At the age of 19, and under the spiritual guidance of Rev. Alexander Hamilton Vinton, D. D., she was confirmed in St. Paul's Church, Boston, and remained for years a fervent Episcopalian.
She was a granddaughter of Bishop Philander Chase, and the only known member of the Chase family who later renounced Episcopalianism, after she became a Catholic and a nun.

==Career==
Having chosen the vocation of a teacher, she drifted to the west. There she met a Catholic woman who influenced her.
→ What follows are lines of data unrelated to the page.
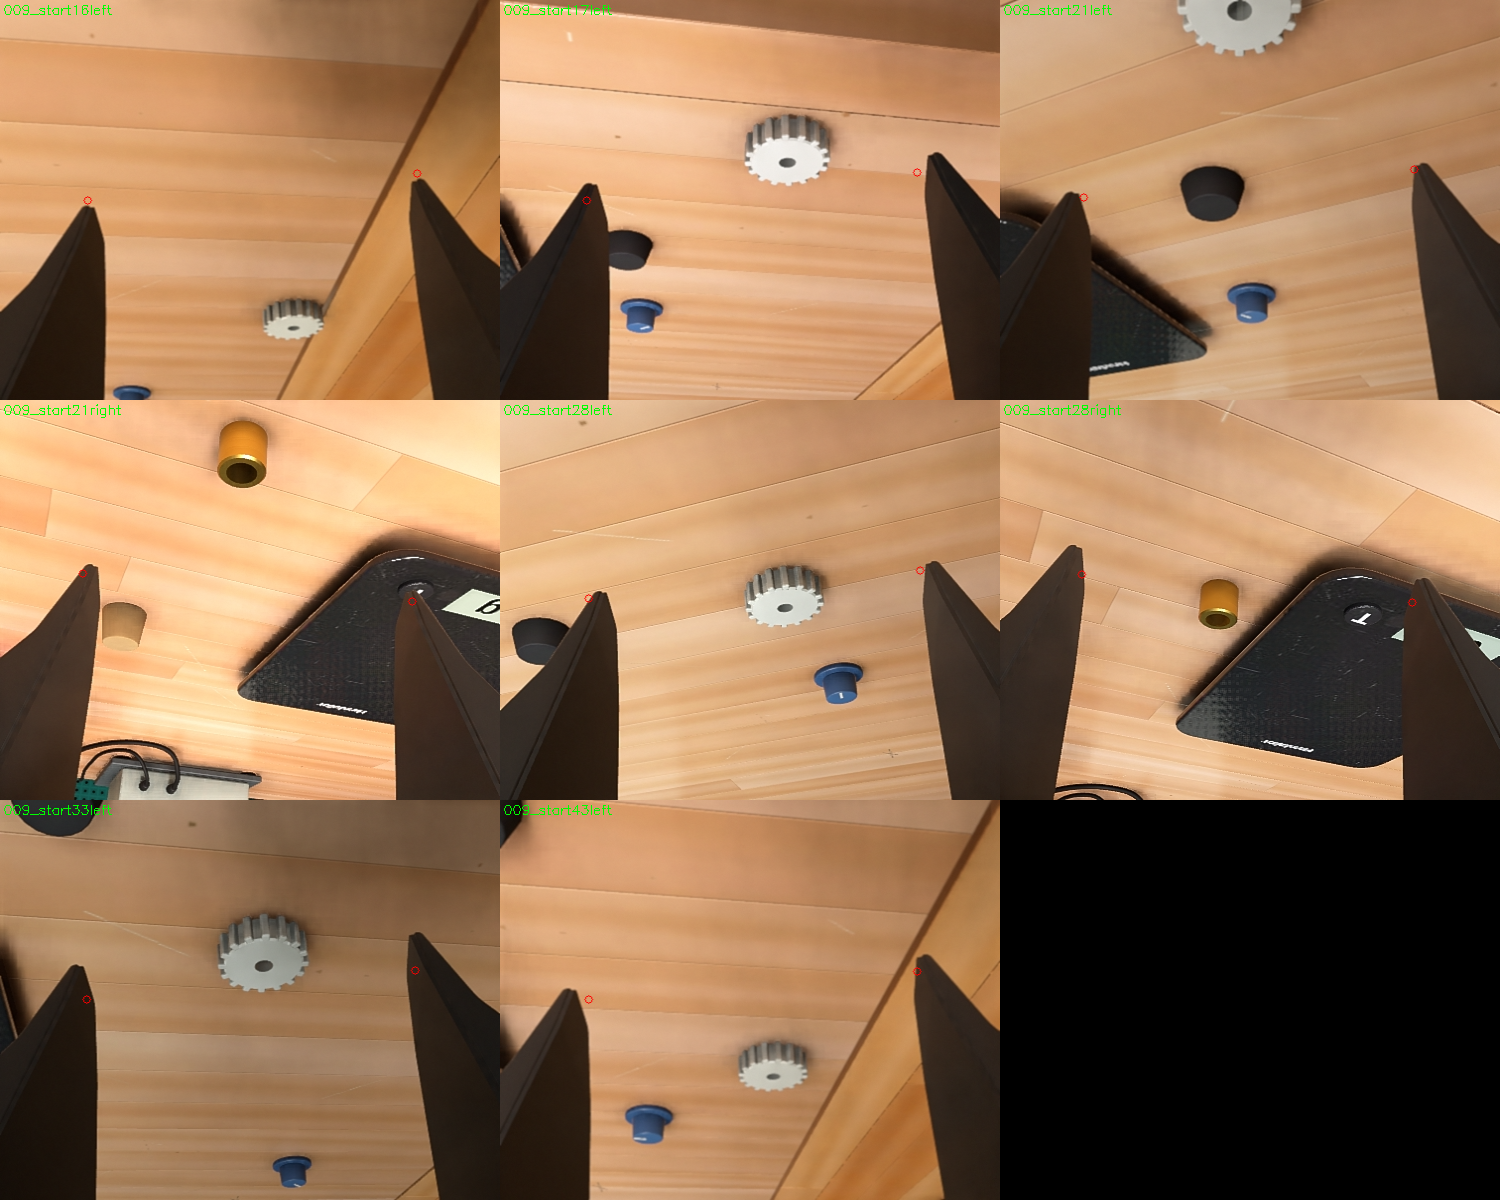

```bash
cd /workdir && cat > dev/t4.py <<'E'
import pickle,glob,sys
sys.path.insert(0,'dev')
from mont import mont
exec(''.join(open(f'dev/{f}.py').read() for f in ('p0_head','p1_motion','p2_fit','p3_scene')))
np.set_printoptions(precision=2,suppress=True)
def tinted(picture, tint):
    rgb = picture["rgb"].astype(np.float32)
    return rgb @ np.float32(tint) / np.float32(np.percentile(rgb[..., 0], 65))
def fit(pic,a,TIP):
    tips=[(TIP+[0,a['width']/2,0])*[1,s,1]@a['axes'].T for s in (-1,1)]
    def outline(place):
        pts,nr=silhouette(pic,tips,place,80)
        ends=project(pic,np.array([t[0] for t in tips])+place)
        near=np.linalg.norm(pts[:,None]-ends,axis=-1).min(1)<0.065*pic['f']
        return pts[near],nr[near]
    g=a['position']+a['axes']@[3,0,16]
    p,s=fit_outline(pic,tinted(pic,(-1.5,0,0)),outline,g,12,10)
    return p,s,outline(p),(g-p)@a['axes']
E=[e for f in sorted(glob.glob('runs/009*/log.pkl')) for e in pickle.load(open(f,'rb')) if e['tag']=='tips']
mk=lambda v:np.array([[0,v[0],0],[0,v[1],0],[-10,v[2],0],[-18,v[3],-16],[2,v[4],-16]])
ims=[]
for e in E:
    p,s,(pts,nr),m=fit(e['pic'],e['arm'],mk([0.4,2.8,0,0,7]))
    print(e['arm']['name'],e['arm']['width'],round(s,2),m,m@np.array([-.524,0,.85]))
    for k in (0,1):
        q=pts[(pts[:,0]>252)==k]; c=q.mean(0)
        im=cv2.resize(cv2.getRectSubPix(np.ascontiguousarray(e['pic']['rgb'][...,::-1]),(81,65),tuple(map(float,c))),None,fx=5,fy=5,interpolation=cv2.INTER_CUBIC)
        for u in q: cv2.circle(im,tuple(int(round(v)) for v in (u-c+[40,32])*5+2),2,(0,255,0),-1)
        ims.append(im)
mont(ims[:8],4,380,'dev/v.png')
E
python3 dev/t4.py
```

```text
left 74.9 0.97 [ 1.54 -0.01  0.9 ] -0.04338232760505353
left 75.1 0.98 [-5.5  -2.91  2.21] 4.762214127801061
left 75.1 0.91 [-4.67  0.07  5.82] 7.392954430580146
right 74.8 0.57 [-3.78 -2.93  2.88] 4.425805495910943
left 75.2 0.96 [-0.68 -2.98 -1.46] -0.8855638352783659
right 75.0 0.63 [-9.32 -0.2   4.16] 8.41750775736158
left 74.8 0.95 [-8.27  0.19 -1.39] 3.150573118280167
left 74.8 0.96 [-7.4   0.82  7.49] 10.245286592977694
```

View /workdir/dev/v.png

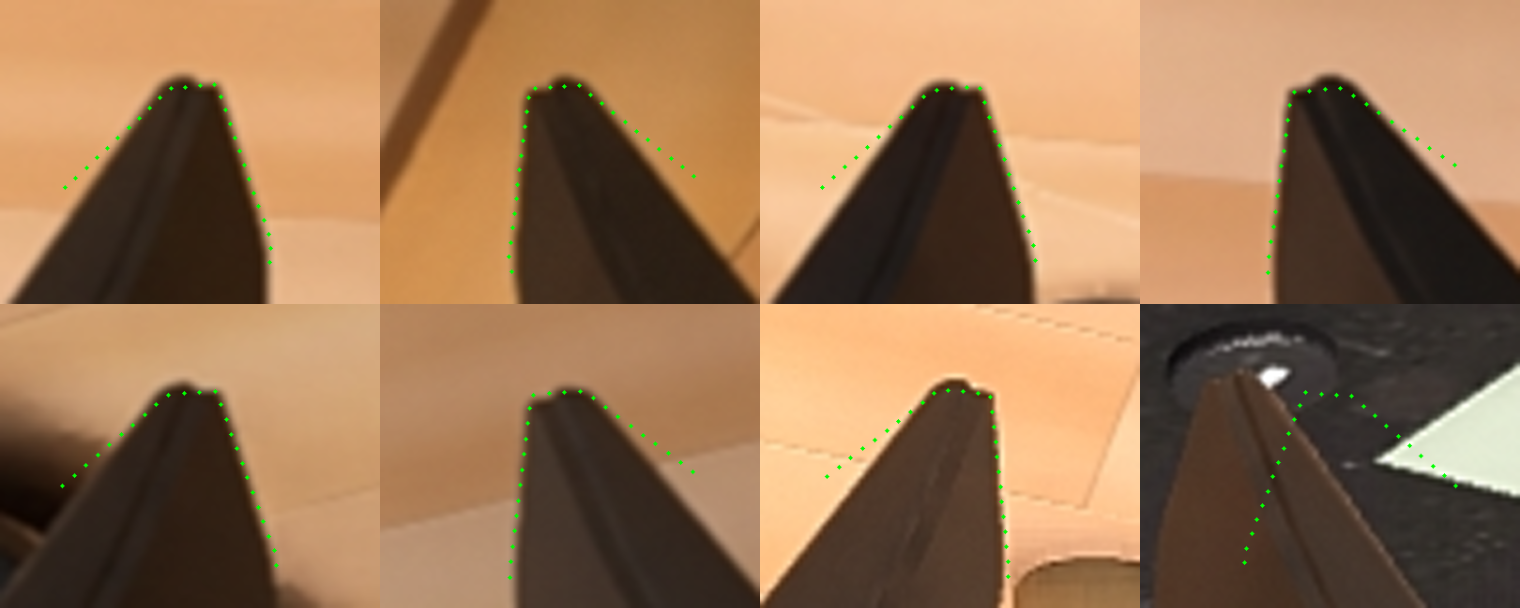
After entering an enclosed order, Chase took a religious name, but she also felt urged to contribute to literature for young Catholics, and using the pen name of "Winnie Rover", she published books of travel for children, the "Neptune Series", as well as several dramas, and various manuals for the classroom, notably Practical Science.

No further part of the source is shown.